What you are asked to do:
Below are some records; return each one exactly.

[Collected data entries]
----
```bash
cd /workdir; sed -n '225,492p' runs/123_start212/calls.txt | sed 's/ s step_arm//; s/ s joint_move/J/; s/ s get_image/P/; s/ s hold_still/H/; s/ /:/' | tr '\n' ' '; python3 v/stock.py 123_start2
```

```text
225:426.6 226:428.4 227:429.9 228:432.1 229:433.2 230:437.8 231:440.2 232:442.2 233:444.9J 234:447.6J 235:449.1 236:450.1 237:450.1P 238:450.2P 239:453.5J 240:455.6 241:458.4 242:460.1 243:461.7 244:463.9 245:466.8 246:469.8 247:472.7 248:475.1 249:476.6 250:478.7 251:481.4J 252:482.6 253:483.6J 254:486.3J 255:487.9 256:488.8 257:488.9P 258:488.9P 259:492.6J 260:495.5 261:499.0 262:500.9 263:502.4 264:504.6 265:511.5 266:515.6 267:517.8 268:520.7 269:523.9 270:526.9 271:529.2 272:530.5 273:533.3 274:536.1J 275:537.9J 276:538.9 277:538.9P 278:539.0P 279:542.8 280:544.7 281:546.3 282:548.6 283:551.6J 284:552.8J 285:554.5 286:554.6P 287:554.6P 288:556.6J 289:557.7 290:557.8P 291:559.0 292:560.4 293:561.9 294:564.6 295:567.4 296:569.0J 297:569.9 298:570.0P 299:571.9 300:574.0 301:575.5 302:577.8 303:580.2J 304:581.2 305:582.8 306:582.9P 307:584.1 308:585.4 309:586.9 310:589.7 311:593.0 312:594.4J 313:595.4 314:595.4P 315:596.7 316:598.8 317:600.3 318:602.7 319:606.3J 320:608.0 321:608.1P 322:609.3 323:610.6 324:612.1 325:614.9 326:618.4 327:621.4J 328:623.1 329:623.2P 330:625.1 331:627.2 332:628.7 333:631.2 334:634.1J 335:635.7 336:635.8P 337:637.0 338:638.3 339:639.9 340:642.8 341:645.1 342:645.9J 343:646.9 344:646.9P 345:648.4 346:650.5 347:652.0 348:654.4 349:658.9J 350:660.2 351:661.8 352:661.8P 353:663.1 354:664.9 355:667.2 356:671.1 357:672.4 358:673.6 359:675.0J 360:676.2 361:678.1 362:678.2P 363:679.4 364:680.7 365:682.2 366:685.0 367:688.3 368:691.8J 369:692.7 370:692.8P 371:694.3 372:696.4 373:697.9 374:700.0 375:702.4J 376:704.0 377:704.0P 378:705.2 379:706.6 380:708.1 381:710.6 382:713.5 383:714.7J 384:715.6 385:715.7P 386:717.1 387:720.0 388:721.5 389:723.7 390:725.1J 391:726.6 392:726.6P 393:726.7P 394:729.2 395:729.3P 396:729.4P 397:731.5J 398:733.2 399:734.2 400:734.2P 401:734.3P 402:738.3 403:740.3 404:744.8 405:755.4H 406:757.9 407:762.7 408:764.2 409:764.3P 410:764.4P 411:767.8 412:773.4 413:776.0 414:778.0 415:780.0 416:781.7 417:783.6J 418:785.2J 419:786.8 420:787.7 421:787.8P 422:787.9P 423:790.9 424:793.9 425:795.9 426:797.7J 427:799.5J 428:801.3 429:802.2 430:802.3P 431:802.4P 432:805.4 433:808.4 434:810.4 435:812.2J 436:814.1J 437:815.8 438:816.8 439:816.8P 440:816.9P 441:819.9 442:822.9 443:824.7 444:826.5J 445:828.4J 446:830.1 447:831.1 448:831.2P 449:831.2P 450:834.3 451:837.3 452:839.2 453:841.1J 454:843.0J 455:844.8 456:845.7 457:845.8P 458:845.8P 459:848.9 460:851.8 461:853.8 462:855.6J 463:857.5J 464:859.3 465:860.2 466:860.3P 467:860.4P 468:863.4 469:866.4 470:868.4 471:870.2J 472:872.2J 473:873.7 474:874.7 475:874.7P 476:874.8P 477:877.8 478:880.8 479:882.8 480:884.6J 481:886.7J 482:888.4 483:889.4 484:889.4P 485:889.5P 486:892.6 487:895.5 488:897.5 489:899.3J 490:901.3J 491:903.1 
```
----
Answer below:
```bash
cd /workdir; sed -n '225,492p' runs/123_start212/calls.txt | sed 's/ s step_arm//; s/ s joint_move/J/; s/ s get_image/P/; s/ s hold_still/H/; s/ /:/' | tr '\n' ' '; python3 v/stock.py 123_start2
```

```text
225:426.6 226:428.4 227:429.9 228:432.1 229:433.2 230:437.8 231:440.2 232:442.2 233:444.9J 234:447.6J 235:449.1 236:450.1 237:450.1P 238:450.2P 239:453.5J 240:455.6 241:458.4 242:460.1 243:461.7 244:463.9 245:466.8 246:469.8 247:472.7 248:475.1 249:476.6 250:478.7 251:481.4J 252:482.6 253:483.6J 254:486.3J 255:487.9 256:488.8 257:488.9P 258:488.9P 259:492.6J 260:495.5 261:499.0 262:500.9 263:502.4 264:504.6 265:511.5 266:515.6 267:517.8 268:520.7 269:523.9 270:526.9 271:529.2 272:530.5 273:533.3 274:536.1J 275:537.9J 276:538.9 277:538.9P 278:539.0P 279:542.8 280:544.7 281:546.3 282:548.6 283:551.6J 284:552.8J 285:554.5 286:554.6P 287:554.6P 288:556.6J 289:557.7 290:557.8P 291:559.0 292:560.4 293:561.9 294:564.6 295:567.4 296:569.0J 297:569.9 298:570.0P 299:571.9 300:574.0 301:575.5 302:577.8 303:580.2J 304:581.2 305:582.8 306:582.9P 307:584.1 308:585.4 309:586.9 310:589.7 311:593.0 312:594.4J 313:595.4 314:595.4P 315:596.7 316:598.8 317:600.3 318:602.7 319:606.3J 320:608.0 321:608.1P 322:609.3 323:610.6 324:612.1 325:614.9 326:618.4 327:621.4J 328:623.1 329:623.2P 330:625.1 331:627.2 332:628.7 333:631.2 334:634.1J 335:635.7 336:635.8P 337:637.0 338:638.3 339:639.9 340:642.8 341:645.1 342:645.9J 343:646.9 344:646.9P 345:648.4 346:650.5 347:652.0 348:654.4 349:658.9J 350:660.2 351:661.8 352:661.8P 353:663.1 354:664.9 355:667.2 356:671.1 357:672.4 358:673.6 359:675.0J 360:676.2 361:678.1 362:678.2P 363:679.4 364:680.7 365:682.2 366:685.0 367:688.3 368:691.8J 369:692.7 370:692.8P 371:694.3 372:696.4 373:697.9 374:700.0 375:702.4J 376:704.0 377:704.0P 378:705.2 379:706.6 380:708.1 381:710.6 382:713.5 383:714.7J 384:715.6 385:715.7P 386:717.1 387:720.0 388:721.5 389:723.7 390:725.1J 391:726.6 392:726.6P 393:726.7P 394:729.2 395:729.3P 396:729.4P 397:731.5J 398:733.2 399:734.2 400:734.2P 401:734.3P 402:738.3 403:740.3 404:744.8 405:755.4H 406:757.9 407:762.7 408:764.2 409:764.3P 410:764.4P 411:767.8 412:773.4 413:776.0 414:778.0 415:780.0 416:781.7 417:783.6J 418:785.2J 419:786.8 420:787.7 421:787.8P 422:787.9P 423:790.9 424:793.9 425:795.9 426:797.7J 427:799.5J 428:801.3 429:802.2 430:802.3P 431:802.4P 432:805.4 433:808.4 434:810.4 435:812.2J 436:814.1J 437:815.8 438:816.8 439:816.8P 440:816.9P 441:819.9 442:822.9 443:824.7 444:826.5J 445:828.4J 446:830.1 447:831.1 448:831.2P 449:831.2P 450:834.3 451:837.3 452:839.2 453:841.1J 454:843.0J 455:844.8 456:845.7 457:845.8P 458:845.8P 459:848.9 460:851.8 461:853.8 462:855.6J 463:857.5J 464:859.3 465:860.2 466:860.3P 467:860.4P 468:863.4 469:866.4 470:868.4 471:870.2J 472:872.2J 473:873.7 474:874.7 475:874.7P 476:874.8P 477:877.8 478:880.8 479:882.8 480:884.6J 481:886.7J 482:888.4 483:889.4 484:889.4P 485:889.5P 486:892.6 487:895.5 488:897.5 489:899.3J 490:901.3J 491:903.1 
```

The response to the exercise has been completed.